Governor of Zhejiang
- In office 1882–1886

Viceroy of Sichuan
- In office 1886–1895

Personal details
- Born: May 20, 1826 Lujiang County, Anhui
- Died: August 23, 1905 (aged 79) Wuwei County
- Citizenship: Qing Empire
- Children: Liu Tiqian (刘体乾); Liu Tiren (刘体仁); Liu Tixin (刘体信); Liu Tizhi (刘体智);
- Education: Jinshi degree in the Imperial Examination

= Liu Bingzhang =

Liu Bingzhang (刘秉璋 (Liu Ping-chang); May 20, 1826 – August 23, 1905) was a Qing dynasty Chinese scholar-official and general. He served as Governor of Jiangxi and Zhejiang provinces and Viceroy of Sichuan. He was a commander in the civil war against the Taiping Rebellion and Nian Rebellion, and the Battle of Zhenhai during the Sino-French War.

== Early life ==
Liu passed the imperial civil service examination (keju) in 1860 and obtained jinshi, the highest degree.

== Career ==
After obtaining his degree, Liu Bingzhang began his career at the prestigious Hanlin Academy, but was soon sent to the battlefields to help stamp out the Taiping Rebellion. After that, he helped quash the Nian Rebellion. In 1875, he was appointed Governor (xunfu) of Jiangxi Province, but resigned in 1878 in order to return home and fulfill his filial duty for his elderly mother. In 1882, he was appointed Governor of Zhejiang Province, and was responsible for the defense of the Zhejiang coast. In this capacity, he fought in the Battle of Zhenhai against the French fleet. To commemorate the victory, the Chinese government built the Zhenhai Coastal Defense History Museum in Zhenhai, Ningbo in 1997.

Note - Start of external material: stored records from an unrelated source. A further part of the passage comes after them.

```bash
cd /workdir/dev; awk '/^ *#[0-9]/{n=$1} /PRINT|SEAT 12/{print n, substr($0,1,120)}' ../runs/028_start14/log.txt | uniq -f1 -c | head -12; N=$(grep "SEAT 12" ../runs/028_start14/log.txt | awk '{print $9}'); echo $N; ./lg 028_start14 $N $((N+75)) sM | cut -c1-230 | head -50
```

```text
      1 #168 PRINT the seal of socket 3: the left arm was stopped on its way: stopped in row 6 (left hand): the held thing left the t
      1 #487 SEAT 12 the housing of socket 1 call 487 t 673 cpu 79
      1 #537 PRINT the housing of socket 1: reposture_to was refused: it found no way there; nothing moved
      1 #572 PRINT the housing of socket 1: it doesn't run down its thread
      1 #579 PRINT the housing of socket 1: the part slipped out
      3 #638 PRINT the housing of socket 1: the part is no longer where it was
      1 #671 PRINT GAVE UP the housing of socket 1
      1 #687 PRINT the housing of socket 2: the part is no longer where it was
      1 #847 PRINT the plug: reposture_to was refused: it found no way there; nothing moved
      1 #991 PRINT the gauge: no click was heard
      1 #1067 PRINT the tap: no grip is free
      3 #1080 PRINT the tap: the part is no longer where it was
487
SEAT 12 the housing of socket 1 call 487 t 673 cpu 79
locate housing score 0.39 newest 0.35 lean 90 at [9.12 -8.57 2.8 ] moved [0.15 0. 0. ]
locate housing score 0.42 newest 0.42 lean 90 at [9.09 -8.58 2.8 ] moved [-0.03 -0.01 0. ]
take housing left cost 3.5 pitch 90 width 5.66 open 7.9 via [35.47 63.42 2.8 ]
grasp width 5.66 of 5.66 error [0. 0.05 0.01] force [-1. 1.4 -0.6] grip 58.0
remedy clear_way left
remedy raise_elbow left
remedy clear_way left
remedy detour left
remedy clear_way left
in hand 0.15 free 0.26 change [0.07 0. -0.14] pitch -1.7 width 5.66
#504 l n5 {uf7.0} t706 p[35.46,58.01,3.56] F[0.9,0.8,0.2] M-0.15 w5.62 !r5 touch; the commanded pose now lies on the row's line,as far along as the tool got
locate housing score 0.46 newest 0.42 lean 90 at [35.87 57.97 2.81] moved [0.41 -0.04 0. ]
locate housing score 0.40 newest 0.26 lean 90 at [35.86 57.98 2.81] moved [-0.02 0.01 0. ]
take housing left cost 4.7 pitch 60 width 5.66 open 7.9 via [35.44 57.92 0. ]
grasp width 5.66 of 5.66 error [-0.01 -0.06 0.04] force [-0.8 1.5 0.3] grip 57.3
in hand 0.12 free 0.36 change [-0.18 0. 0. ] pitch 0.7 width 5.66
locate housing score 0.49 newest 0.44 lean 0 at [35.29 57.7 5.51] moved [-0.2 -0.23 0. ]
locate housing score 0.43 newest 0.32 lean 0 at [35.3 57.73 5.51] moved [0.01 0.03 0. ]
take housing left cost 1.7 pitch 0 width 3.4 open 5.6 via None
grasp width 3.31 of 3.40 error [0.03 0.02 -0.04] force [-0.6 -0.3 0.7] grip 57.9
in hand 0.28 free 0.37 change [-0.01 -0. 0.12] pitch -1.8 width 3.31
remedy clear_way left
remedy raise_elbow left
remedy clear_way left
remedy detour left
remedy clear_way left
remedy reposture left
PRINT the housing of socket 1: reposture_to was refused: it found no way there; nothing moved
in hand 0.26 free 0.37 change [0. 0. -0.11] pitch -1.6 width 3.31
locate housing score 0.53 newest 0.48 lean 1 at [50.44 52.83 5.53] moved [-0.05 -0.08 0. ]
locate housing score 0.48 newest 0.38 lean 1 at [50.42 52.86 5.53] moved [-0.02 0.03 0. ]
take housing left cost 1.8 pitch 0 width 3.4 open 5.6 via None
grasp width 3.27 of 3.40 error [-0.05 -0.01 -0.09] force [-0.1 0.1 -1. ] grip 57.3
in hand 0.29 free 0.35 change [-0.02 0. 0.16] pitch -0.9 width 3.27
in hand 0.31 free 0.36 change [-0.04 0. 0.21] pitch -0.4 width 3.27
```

He was awarded the position of Viceroy of Sichuan in 1886, and dealt with anti-missionary riots in Sichuan. The Christian missionaries complained that he was not effectively punishing the rioters, and under the pressure of Britain, the Qing court stripped Liu of his position in 1895. He died in 1905.

== Legacy ==

To commemorate the Battle of Zhenhai, the Chinese government built the Zhenhai Coastal Defense History Museum in Zhenhai, Ningbo in 1997. In 2011, a memorial park was opened in his hometown Wanshan (万山镇), Lujiang County, Anhui Province, to honor his 185th birthday.